Commissioner of the New Jersey Department of Education
- In office September 9, 2005 – March 11, 2010
- Preceded by: William Librera
- Succeeded by: Bret Schundler

= Lucille Davy =

New Jersey Commissioner of Education from 2005 to 2010

Lucille Davy was the Commissioner of Education in New Jersey. She was named acting commissioner on September 9, 2005, by former Governor of New Jersey Richard Codey. She was named commissioner by Governor Jon Corzine as of July 11, 2006.

When she was named acting commissioner by Codey, she joined her husband, then Human Services Commissioner James Davy, in the cabinet. They are the first husband and wife to serve together in a state cabinet.

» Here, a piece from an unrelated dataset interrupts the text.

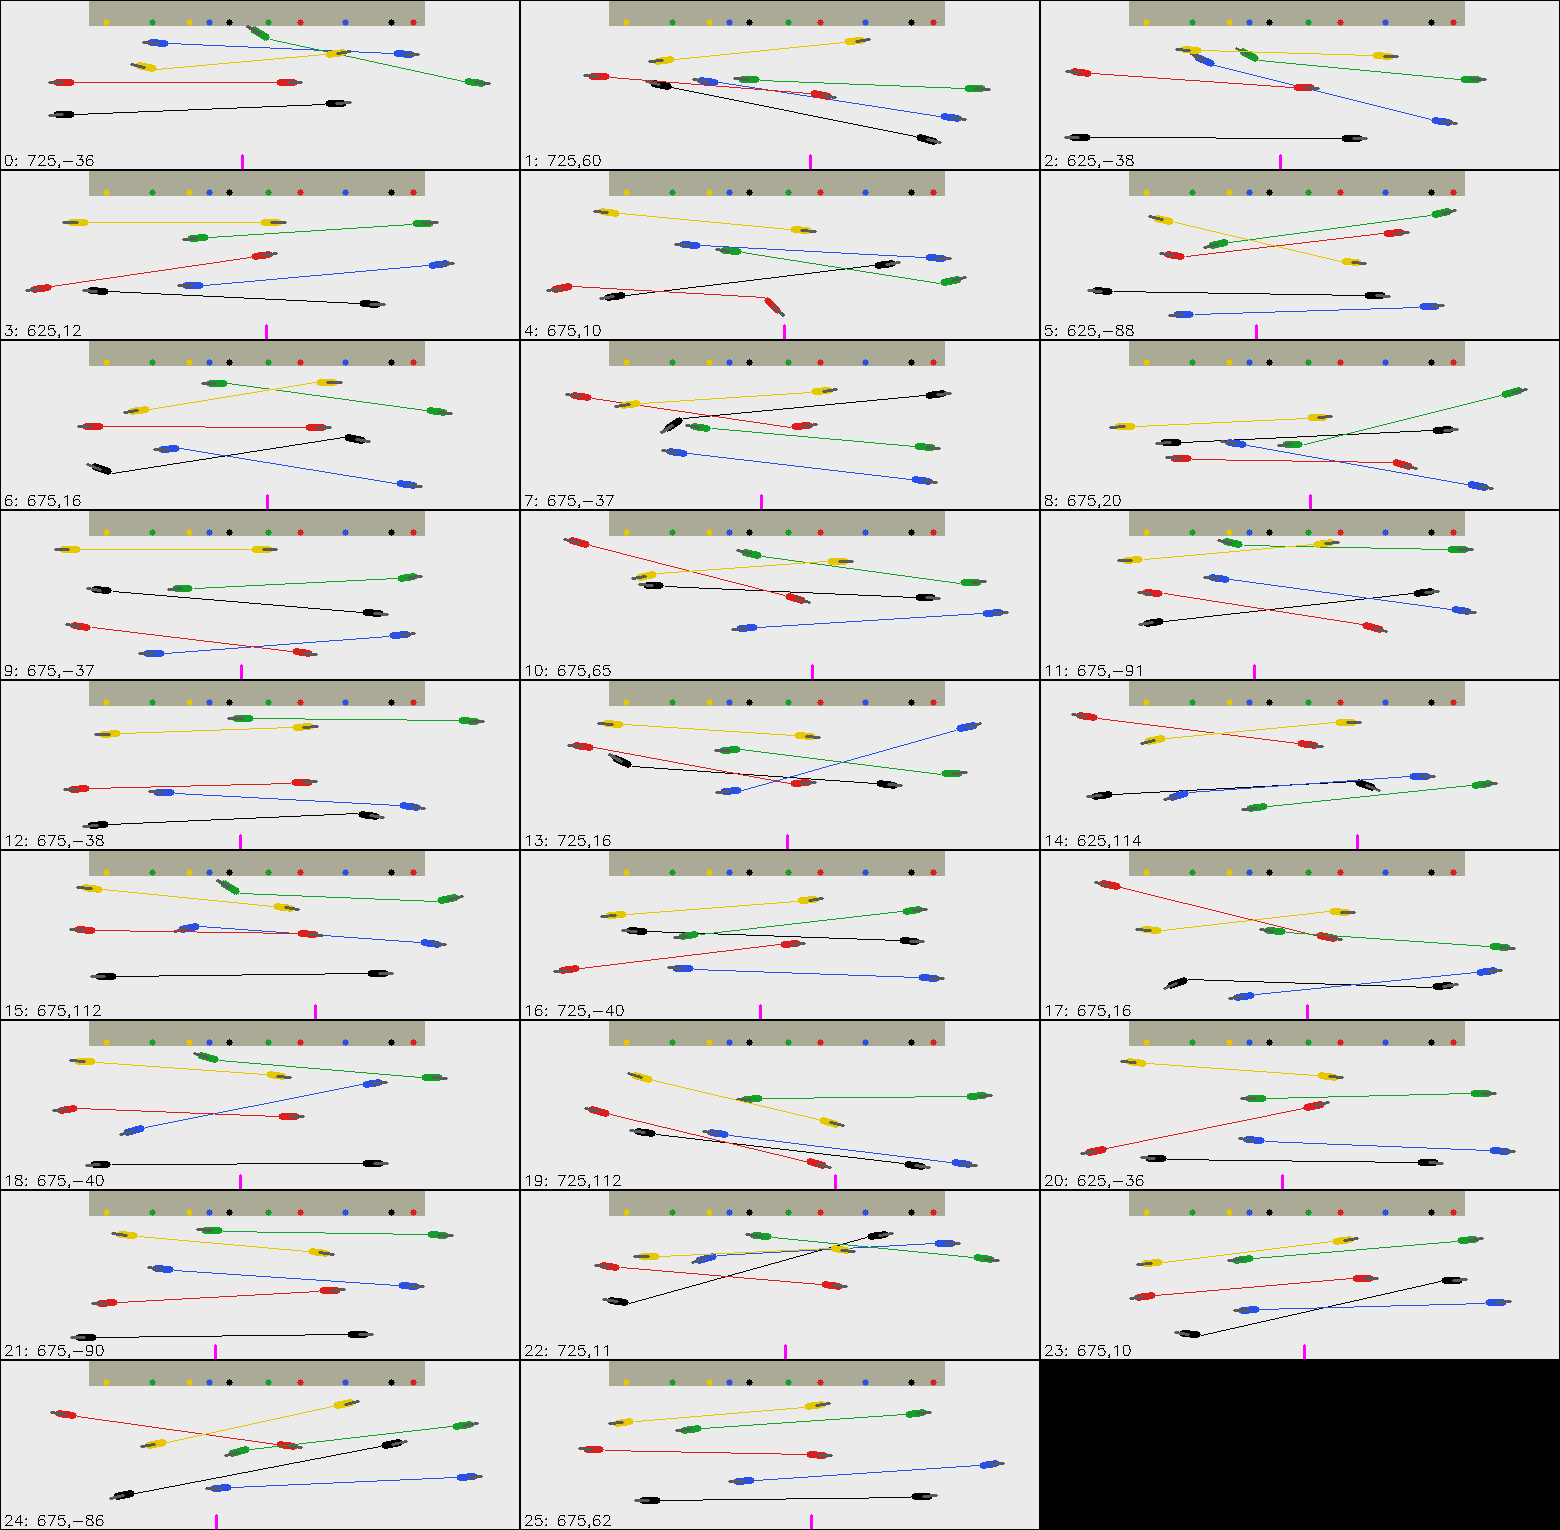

She is a former education policy advisor to Codey and former Gov. James McGreevey. When Corzine took office he announced his intention to retain Davy as acting commissioner while he led a national search for a new commissioner, a search which included Davy. When he appointed Davy to the post, he said her work as acting commissioner convinced him to select her for the permanent post.

Davy is a lifelong New Jersey resident and grew up in Livingston, New Jersey where she was a graduate of Livingston High School. She graduated cum laude from Seton Hall University with a bachelor's degree in mathematics, and she received her law degree from the Notre Dame Law School. She and her husband reside in Pennington, New Jersey.